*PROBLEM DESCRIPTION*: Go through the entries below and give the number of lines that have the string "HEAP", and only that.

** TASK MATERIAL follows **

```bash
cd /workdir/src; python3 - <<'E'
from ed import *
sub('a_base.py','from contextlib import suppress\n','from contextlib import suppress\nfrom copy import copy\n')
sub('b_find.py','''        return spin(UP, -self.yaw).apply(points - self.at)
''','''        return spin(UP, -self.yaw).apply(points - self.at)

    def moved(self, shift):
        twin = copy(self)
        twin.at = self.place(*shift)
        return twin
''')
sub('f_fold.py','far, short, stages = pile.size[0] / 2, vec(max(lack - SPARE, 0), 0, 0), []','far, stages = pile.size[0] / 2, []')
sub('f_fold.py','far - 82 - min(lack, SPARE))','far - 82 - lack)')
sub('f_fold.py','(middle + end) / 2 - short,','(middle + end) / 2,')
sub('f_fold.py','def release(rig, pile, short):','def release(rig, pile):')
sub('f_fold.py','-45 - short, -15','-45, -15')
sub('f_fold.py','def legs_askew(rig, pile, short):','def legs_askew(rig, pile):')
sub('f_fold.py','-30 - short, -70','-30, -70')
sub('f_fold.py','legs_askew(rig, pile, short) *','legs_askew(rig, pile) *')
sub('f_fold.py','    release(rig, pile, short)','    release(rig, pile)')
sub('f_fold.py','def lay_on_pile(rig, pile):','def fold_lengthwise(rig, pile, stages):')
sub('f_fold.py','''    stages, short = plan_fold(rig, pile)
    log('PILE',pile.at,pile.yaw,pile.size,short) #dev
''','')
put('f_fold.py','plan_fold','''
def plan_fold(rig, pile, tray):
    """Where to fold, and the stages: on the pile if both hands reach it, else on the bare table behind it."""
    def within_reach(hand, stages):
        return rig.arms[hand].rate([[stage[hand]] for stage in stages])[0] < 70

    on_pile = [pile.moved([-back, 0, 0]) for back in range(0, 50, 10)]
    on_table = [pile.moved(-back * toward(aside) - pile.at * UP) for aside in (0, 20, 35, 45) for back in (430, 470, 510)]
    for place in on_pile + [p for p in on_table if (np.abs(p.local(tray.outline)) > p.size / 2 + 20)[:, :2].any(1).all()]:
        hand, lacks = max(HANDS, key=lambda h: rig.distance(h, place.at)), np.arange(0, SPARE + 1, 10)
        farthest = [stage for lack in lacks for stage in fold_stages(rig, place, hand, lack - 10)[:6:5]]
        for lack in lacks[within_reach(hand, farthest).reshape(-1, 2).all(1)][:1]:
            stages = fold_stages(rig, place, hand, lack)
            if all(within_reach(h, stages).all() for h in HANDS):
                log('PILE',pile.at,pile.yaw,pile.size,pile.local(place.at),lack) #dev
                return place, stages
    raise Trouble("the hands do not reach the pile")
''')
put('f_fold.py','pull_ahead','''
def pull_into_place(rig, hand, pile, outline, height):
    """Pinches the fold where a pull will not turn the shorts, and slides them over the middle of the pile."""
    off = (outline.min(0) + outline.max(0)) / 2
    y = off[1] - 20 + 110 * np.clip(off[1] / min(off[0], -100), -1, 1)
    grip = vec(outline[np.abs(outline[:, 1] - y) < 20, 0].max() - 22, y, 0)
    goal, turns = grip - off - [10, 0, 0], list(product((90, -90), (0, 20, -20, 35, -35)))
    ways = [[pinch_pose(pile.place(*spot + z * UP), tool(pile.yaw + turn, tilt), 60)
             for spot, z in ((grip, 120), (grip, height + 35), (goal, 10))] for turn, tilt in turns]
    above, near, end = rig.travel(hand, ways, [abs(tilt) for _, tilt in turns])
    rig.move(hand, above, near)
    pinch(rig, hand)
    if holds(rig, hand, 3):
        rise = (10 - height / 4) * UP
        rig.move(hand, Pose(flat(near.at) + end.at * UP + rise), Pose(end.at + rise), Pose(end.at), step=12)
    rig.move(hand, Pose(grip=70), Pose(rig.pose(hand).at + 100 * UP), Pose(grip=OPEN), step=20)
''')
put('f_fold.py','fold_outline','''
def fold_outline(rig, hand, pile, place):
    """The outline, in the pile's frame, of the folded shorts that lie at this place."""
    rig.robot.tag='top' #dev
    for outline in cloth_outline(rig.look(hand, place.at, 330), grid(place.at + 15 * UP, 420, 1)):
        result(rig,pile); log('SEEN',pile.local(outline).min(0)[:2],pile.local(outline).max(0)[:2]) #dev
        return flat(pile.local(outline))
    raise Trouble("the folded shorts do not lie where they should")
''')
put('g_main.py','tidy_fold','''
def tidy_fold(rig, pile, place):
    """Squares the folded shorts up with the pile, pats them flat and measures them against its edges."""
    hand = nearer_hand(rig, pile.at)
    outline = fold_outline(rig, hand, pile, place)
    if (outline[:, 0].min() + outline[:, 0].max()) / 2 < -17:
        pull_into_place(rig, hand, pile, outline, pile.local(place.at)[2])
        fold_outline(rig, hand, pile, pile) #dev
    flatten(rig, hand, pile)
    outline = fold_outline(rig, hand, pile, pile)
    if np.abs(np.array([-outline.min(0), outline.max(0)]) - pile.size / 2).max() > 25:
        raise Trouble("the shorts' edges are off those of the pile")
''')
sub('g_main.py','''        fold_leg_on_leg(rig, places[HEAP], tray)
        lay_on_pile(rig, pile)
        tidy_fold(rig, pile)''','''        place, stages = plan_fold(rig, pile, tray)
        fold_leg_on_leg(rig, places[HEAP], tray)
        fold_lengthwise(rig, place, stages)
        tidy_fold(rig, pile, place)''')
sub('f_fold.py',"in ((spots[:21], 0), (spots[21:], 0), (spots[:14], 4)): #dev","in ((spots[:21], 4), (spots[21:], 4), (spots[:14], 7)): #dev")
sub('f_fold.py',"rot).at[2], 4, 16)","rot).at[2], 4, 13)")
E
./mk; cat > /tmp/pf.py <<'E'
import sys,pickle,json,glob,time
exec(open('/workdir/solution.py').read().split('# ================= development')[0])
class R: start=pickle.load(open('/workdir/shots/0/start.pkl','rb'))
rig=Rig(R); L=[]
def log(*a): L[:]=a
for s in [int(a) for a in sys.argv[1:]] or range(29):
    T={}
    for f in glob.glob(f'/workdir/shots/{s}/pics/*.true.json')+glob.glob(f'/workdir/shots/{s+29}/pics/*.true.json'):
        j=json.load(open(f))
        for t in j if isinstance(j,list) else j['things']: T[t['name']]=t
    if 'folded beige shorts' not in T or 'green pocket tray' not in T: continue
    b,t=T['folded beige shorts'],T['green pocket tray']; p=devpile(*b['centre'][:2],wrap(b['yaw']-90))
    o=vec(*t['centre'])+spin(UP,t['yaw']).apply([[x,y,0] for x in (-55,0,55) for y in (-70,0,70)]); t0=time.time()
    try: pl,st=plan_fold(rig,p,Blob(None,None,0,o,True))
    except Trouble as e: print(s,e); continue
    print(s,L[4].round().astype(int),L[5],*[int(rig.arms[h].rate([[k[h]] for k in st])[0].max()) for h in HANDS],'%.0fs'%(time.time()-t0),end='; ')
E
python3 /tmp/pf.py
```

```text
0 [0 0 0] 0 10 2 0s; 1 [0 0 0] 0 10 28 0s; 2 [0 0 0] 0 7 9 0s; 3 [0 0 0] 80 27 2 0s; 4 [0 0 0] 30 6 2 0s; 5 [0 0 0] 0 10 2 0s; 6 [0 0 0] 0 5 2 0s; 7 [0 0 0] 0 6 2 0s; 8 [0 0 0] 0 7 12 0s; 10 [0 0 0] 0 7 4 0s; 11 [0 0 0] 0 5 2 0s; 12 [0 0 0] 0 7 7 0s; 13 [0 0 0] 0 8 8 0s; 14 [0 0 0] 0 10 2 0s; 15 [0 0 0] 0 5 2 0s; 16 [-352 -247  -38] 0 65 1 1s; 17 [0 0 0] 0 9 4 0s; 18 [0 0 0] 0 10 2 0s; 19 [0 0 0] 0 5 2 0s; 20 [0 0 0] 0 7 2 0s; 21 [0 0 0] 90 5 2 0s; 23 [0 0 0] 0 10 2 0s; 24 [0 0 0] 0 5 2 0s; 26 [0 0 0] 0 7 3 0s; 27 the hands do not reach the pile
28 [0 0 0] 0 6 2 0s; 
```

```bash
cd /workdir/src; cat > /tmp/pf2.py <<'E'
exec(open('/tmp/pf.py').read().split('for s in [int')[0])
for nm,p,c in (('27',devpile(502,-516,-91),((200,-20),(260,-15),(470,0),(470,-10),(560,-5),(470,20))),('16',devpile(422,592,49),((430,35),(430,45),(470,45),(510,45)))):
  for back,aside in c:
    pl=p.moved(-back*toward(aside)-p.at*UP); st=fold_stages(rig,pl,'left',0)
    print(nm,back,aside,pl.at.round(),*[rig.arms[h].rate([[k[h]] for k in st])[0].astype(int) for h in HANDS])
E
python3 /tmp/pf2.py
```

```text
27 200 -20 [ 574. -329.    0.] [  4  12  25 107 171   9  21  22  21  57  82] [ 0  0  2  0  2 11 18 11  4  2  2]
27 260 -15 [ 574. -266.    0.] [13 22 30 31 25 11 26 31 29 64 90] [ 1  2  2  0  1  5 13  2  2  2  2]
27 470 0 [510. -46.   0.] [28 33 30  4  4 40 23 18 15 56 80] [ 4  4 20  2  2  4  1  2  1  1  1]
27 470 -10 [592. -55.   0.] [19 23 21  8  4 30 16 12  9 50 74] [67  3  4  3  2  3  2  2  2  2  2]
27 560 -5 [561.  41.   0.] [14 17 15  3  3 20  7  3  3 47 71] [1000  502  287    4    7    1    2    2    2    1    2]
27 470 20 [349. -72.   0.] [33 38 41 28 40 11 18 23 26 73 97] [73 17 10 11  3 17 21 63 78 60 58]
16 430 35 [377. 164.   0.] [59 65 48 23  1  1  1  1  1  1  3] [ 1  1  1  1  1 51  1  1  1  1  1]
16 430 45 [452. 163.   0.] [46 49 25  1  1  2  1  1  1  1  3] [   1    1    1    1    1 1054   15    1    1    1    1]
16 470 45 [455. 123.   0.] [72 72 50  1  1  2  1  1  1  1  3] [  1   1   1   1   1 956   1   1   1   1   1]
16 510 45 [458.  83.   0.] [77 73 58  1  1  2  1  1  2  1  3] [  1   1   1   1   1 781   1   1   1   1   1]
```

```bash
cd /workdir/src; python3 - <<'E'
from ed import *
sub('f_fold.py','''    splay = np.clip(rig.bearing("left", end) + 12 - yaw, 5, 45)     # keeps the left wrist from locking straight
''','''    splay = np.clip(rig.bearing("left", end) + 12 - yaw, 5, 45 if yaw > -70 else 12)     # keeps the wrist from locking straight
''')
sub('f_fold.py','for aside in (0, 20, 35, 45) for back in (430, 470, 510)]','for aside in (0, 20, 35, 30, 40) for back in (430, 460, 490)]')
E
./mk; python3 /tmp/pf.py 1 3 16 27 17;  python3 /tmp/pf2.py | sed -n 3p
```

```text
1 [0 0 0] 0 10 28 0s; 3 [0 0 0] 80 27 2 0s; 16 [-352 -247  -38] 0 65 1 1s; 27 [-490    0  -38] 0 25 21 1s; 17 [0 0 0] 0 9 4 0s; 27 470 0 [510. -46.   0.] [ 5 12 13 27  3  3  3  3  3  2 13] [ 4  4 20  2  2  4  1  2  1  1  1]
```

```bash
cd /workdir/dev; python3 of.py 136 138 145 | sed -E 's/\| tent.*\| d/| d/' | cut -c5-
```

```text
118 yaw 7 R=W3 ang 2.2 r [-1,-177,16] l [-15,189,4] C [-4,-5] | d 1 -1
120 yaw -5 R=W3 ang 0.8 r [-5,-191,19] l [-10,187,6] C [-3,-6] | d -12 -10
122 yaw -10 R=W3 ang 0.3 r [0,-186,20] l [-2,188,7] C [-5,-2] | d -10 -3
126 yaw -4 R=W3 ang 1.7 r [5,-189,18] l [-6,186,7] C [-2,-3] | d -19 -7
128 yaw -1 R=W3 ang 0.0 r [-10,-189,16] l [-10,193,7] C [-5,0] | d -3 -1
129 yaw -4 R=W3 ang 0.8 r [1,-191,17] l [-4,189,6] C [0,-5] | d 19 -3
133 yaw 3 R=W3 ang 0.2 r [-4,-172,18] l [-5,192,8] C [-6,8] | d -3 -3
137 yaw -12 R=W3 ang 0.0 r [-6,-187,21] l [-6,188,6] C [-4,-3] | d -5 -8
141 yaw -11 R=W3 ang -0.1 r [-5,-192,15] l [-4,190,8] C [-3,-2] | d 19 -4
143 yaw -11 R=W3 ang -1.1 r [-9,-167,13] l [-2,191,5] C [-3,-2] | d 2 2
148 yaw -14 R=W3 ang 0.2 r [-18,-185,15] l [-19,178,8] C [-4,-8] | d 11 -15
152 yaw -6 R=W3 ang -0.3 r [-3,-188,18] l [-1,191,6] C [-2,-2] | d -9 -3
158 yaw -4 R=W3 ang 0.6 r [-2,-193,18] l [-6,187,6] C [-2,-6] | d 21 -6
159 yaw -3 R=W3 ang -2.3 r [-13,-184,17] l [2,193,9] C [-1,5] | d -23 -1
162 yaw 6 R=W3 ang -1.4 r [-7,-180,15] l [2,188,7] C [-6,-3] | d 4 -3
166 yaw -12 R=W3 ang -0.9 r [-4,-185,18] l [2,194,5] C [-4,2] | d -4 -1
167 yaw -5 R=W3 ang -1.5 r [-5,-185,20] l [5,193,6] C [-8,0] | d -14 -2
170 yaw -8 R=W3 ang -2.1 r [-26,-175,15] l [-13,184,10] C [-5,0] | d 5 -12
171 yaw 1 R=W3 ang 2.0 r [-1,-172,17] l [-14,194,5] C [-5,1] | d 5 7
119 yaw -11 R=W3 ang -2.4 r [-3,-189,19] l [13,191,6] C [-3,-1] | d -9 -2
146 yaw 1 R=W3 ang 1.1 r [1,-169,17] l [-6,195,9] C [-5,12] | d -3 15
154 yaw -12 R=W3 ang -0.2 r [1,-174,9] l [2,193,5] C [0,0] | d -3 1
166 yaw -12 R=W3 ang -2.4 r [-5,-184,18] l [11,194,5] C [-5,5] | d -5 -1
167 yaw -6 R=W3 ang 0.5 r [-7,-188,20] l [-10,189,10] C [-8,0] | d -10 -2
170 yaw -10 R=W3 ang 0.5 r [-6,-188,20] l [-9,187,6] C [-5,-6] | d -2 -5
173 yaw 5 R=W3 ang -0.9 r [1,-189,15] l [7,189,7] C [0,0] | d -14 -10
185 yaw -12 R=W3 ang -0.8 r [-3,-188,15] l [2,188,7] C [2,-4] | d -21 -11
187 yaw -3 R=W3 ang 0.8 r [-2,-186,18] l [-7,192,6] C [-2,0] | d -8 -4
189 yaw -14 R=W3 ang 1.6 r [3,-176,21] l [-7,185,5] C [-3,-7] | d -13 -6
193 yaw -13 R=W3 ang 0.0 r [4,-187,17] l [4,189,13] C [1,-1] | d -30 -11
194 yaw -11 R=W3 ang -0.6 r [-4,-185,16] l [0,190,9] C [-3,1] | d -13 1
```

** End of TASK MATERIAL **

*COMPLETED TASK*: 2